I call my father's personal phone a couple of times, but he doesn't pick up. I then call his office and his secretary tells me he is not available at the moment. It's rather strange really, because today we didn't have much to attend to and he should have left the office by now.
Back when he was young and I was still a little boy, he would many times work until late and he would even spend the night at the office, or at least that's what my mom would tell me, when I wouldn't go to bed without saying goodnight to him. He has a small room interlinked to his office, with a bed, a full wardrobe and a shower. I never saw it before that day... The day that marked my life for ever.
Mom and I went to pay him a visit, since we hadn't seen him for days. I remember feeling so proud of who my dad was. She was too. She would always tell me how hard he was working and how much he has accomplished, but mostly that all of these, were difficulty earned only for us, his family, and that maintaining the successful course of the company took a lot of time and effort, so we had to sacrifice some things as a family, in order for us to keep enjoying the wealthy lifestyle we were accustomed to having.

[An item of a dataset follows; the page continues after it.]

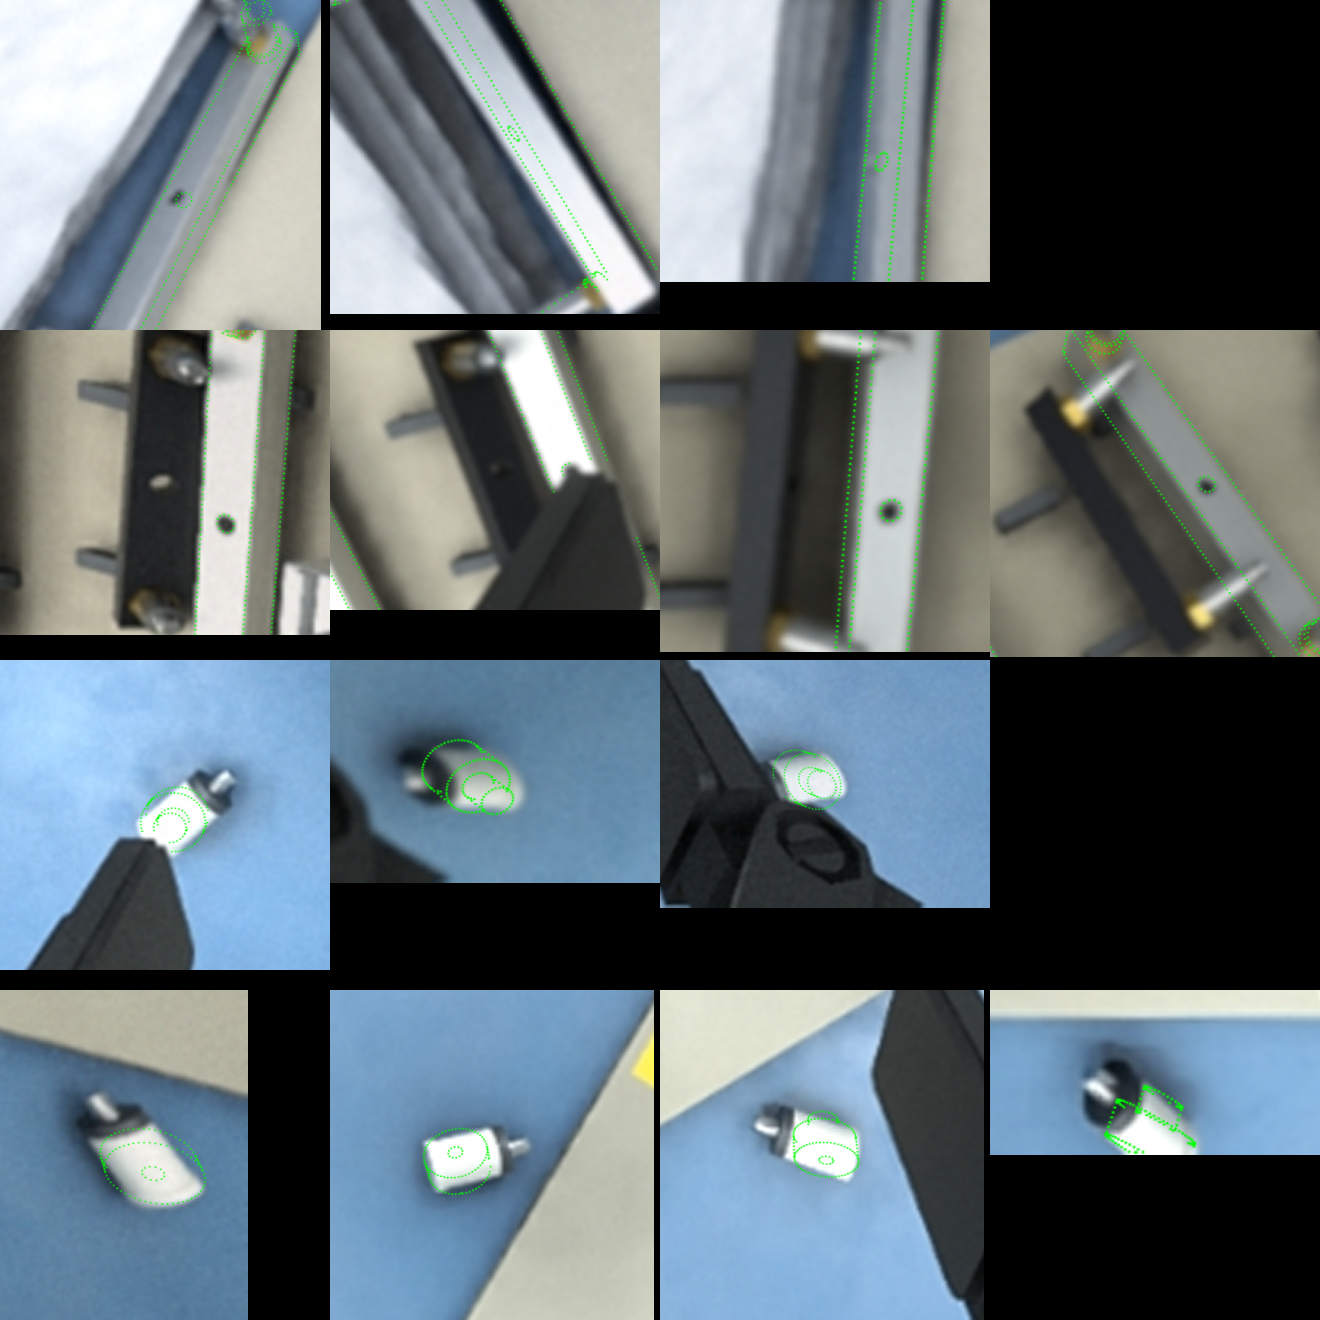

Everyone would treat us like royals and I knew I was very special because all the people in the building were being so kind to me, continuously asking if I needed anything and would give me treats and the attention that an eight year old wouldn't normally get from all those people.
When we reached his office, I remember my mother arguing with his secretary to let us in. She said he was in the middle of an important meeting and couldn't see us for the next half an hour and she suggested we used the top floor's restaurant until then. I don't know if she already knew something or it was a feeling she had, but she pushed the woman violently away and walked in the empty office. I stayed behind as my father's secretary was holding me tight, preventing me to see whatever my mom saw that made her looking like a ghost, when she came out of that little room in my father's office. She passed by me as if I wasn't even there and she just left, leaving me behind. My father came running out only seconds later, still tucking his shirt back in his trousers and looked at me with a look I had never seen before. He was usually so emotionless, that I knew something huge was going on.
Not a minute later, a young man came out of that room looking as guilty as I used to look, whenever I would break something that I wasn't allowed to play with. It wasn't until my teenage years that I realized what the two men were actually doing in that room and I remember throwing up the moment the realization hit me.
My poor mother! She went through hell and back for the next years to pass. She had sunk deep in depression and couldn't get her head above the ocean of misery and self pity that was drowning her making her suffocate emotionally and finally committing suicide two years later.
I was only ten when she gave up trying. I remember that day as if it was yesterday. She made me lunch, which she hadn't done for a long time and she read me a story. I told her off, annoyed by her treating me like a child, but I gave into her bizarre request, when I saw the look in her eyes. That same look I had seen in Claire's eyes three times already since I met her, which is why I worry about her so much.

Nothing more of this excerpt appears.